Just think how good you would be at a job you actually like!! You could earn wayyy more is my suspicion...

Good luck. go for it

blueshoes · 07/06/2023 21:38

Do you like hustling for work? I don't so will never go self-employed.

EffortlessDesmond · 07/06/2023 21:45

@blueshoes funnily enough, I really enjoyed the hustle for work. I know most don't but it was mostly enjoyable. Probably because I ended up getting most of what I wanted.

BeverlyBrook · 07/06/2023 21:49

This is so exciting! Go for it!

Miajk · 07/06/2023 23:13

As someone who hates working in marketing I would first consider what you dislike about your current job and what you like about it, then decide how to proceed.

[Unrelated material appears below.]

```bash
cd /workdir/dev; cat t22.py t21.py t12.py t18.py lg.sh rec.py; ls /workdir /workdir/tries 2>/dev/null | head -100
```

I hate marketing because it's:

  • fluffy
  • has no barrier to entry, everyone and their dog think they can do marketing
  • clients are a nightmare and always looking to get it done cheaper, because there's always some 20year old willing to do it cheaper
  • people expect one marketer to be an expert on data, graphic designer, social media manager, SEO guru, paid media expert, and more
  • work life balance can be awful, but that very much depends on where you work & your role
  • no clear career progression

I earn around 50k working in marketing but I'm so unhappy I'm seriously considering a large paycut.

AuntieObnoxious · 07/06/2023 23:40

I career changed at 50, from a high stress IT manager role to a secondary computing teacher. I wish I’d done it earlier. Our mortgage is paid off and that makes a huge difference, no money worries. The stress is there but it’s different stress and the job satisfaction makes it worthwhile. Go for it.